The dogs were moved after Major, who is three, caused a “minor injury” to an unnamed person at the White House.

Press Secretary Jen Psaki confirmed that an encounter took place, but denied that they were moved to Delaware because of it. She said they were due to come back soon, but did not say when.

Psaki said that “on Monday, the first family’s younger dog, Major, was surprised by an unfamiliar person and reacted in a way that resulted in a minor injury to the individual.”

Champ, the older Biden dog, was moved along with Major and is due back at the same time.

Psaki said that the dogs were always due to move because it best suited plans by Biden and First Lady Jill Biden.

A source told CNN before Psaki’s briefing that Major had a “biting incident” with a member of White House security, and was sent to Delaware as a result.

But Psaki’s briefing pushed back on the idea that the move was a consequence of the biting.

Psaki said that the injury “was handled by the White House medical unit, with no further treatment needed.”

Sean Sullivan, a White House reporter for The Washington Post, said on Twitter that Major had “nipped” a Secret Service agent’s hand, citing a Secret Service official.

The official said that there was no bleeding or skin puncture, that the injury was “extremely minor”, and that the agent continued their duties.

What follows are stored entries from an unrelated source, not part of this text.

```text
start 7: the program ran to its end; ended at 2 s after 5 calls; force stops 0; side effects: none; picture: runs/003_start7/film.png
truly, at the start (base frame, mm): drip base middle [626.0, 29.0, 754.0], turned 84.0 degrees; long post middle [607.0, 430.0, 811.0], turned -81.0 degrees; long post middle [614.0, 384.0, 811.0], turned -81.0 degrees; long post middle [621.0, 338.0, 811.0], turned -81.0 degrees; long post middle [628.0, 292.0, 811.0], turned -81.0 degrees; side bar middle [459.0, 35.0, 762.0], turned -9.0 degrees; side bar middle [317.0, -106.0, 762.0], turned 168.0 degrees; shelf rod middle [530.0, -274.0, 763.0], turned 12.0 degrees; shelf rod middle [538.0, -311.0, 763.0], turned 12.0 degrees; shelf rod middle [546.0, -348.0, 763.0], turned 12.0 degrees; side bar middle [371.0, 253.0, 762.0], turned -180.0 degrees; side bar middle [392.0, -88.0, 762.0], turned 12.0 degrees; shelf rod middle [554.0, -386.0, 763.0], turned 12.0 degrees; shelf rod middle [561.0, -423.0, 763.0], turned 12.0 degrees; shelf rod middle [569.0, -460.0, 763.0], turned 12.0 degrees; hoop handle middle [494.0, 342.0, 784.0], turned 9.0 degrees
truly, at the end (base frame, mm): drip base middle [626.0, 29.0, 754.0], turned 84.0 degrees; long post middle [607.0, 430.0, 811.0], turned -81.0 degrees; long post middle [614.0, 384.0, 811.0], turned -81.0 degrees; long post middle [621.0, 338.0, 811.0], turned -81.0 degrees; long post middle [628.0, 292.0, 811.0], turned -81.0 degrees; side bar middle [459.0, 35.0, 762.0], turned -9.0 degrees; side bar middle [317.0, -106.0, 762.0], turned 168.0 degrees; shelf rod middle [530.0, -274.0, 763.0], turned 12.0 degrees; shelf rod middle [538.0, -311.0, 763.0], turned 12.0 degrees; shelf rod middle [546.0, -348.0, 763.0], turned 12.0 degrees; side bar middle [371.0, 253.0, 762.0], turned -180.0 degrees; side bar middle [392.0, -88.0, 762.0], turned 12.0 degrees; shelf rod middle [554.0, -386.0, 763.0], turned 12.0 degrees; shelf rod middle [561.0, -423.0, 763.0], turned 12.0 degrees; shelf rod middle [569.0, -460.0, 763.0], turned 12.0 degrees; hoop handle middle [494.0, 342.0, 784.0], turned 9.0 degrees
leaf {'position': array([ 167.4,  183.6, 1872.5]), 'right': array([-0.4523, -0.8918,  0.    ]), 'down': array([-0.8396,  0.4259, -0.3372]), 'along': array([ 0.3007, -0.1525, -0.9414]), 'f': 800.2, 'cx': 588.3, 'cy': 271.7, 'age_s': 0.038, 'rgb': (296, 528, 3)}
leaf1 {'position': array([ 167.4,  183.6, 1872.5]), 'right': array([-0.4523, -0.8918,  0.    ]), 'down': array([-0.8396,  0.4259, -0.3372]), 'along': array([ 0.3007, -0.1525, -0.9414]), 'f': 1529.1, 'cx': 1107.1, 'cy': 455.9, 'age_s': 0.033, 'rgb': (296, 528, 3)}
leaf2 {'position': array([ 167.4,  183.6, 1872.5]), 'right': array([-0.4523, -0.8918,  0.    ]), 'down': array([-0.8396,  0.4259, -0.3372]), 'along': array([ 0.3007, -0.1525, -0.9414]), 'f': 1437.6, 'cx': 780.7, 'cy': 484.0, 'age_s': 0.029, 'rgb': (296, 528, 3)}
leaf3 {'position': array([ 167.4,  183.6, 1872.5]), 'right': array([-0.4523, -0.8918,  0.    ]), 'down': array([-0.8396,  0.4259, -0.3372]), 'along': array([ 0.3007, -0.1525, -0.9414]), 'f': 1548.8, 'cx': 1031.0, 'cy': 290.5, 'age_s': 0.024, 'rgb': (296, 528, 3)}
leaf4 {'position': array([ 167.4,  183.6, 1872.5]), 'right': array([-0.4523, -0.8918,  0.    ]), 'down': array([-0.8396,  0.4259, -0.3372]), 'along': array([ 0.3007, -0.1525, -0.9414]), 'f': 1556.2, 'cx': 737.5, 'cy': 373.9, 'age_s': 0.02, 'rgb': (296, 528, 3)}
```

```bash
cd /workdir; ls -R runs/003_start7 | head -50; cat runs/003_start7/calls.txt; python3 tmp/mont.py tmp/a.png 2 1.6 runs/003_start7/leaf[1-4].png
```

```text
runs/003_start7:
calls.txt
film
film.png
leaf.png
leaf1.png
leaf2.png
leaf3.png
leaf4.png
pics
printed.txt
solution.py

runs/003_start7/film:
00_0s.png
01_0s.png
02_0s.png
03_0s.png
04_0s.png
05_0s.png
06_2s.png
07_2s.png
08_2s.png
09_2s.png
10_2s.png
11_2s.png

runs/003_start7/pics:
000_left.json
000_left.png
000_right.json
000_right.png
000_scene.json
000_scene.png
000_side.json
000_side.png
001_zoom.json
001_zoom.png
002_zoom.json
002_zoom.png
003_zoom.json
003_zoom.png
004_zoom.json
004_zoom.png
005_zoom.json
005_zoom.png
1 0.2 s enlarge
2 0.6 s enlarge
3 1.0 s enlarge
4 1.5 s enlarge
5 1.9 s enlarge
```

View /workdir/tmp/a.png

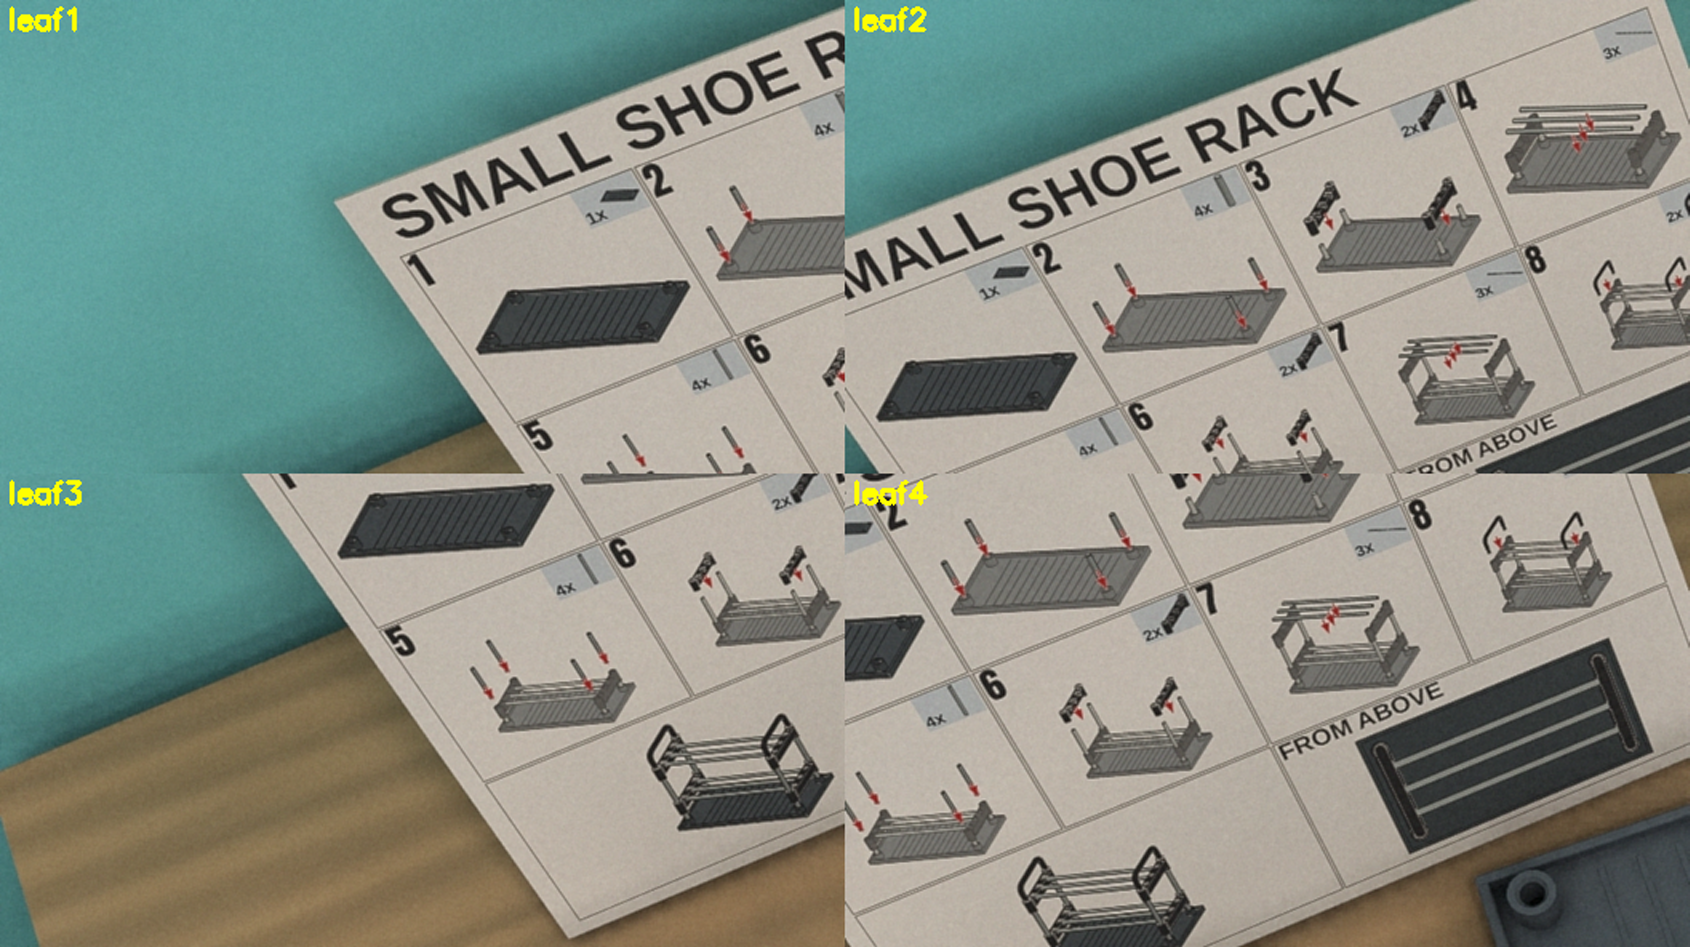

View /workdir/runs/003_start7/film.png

There was said to be “a small mark on the agent’s hand.”

-Sean Sullivan (@WaPoSean) March 10, 2021

CNN reported that Major had previously shown some agitated behaviour, like “charging” at staff, as well as jumping and barking.

Psaki said on Tuesday that both dogs “are still getting acclimated and accustomed to their surroundings and new people.”

The dogs first moved into the White House in January.

As Insider’s Monica Humphries previously reported, Major made history for being the first shelter dog in the White House.